Leasing can be a good option because it can be easier on cash flow, both for you, and your customers. Through a lease, funding is provided upfront, which means you do not need to wait for your customer to start making payments before you begin earning the cost of the equipment back.
A “lease rate” is used by finance companies to determine how much they will fund a dealer/vendor for a lease transaction. The “lease rate” is a fraction presented as a decimal, the numerator of which is the amount of the monthly payment and the denominator of which is the amount the finance company pays the dealer/vendor for the equipment. For example, if a lease contract calls for 60 monthly payments of $400 each and the lease rate is .02160, then the finance company would pay the vendor $18,518.52 for the lease ($400 ÷ .02160 = $18,518.52).

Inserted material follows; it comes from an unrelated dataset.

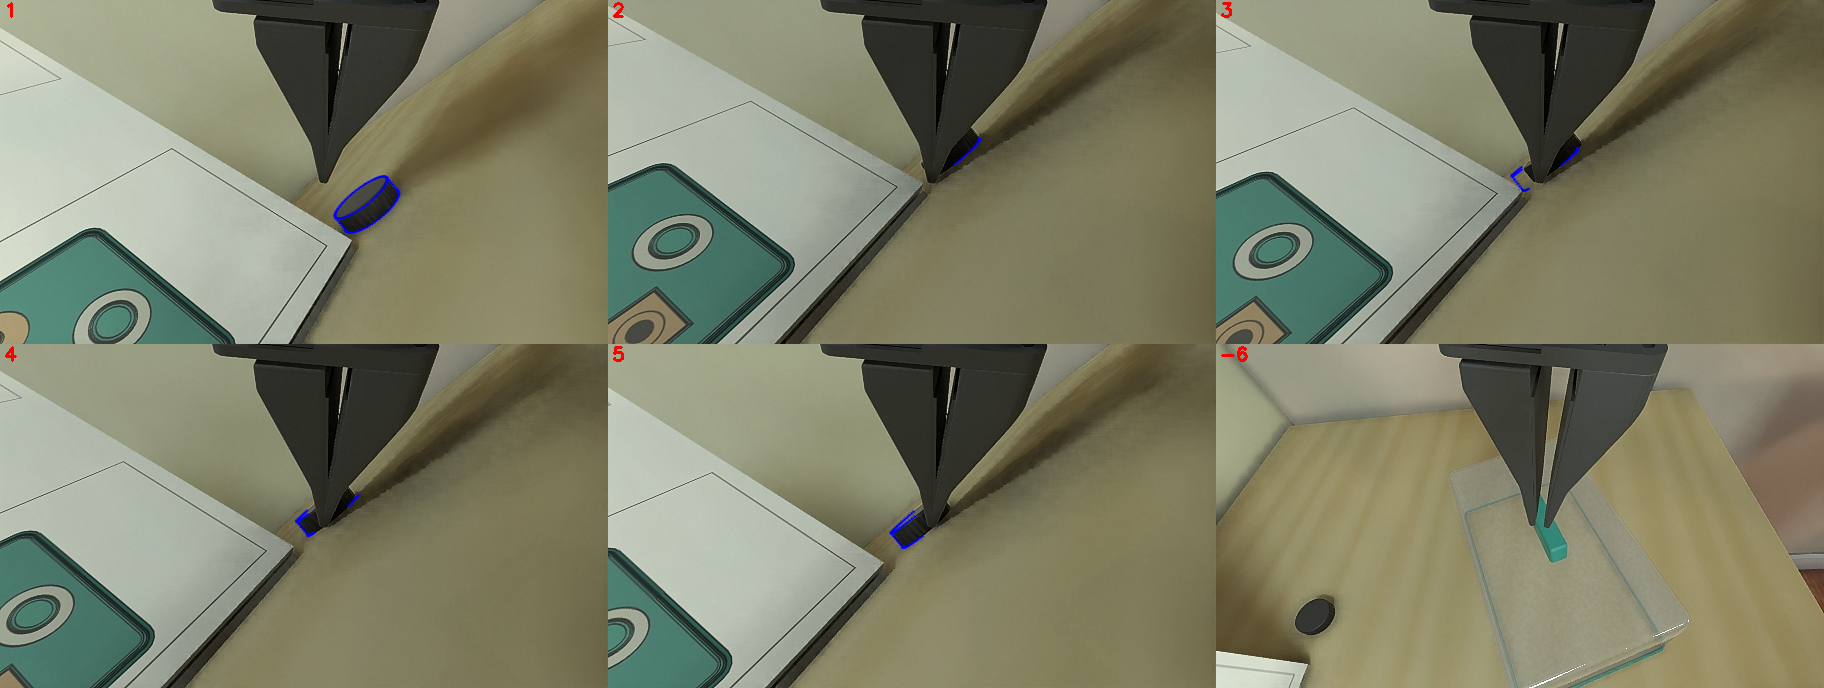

On a True Lease, the concept of interest does not apply. Rather, each payment is a rental payment that compensates GreatAmerica as the owner of the equipment for your customer’s use of the equipment. Similar to an apartment rental, the lessee pays an amount to the owner in exchange for use of the owner’s property.
A $1 Purchase Option lease is typically in the form of a True Lease, but grants the lessee the right to purchase the equipment for $1 at the end of the term. There is typically no stated interest rate for the transaction, unless the customer was also offered a cash price. If a customer needs an interest rate for tax reporting (e.g. income tax), the Internal Revenue Code provides a table of imputed interest rates.
Whether it’s maintaining control as the dealer of what happens at the end of term, or ensuring you are able to offer your customers flexibility as it relates to their end of term preference, we can provide a variety of options to ensure you and your customers’ needs can be met.
End of term processes are dependent on the type of agreement your customer enters in to. Read about each type of agreement here:
As a standard in our industry, you generally see 125% MSRP. However, we understand other factors also come into play when pricing your solutions for your customers and welcome the opportunity to work through those situations with your sales team.
We work with you to customize a program that fits your needs, but can be revisited as we review your business needs.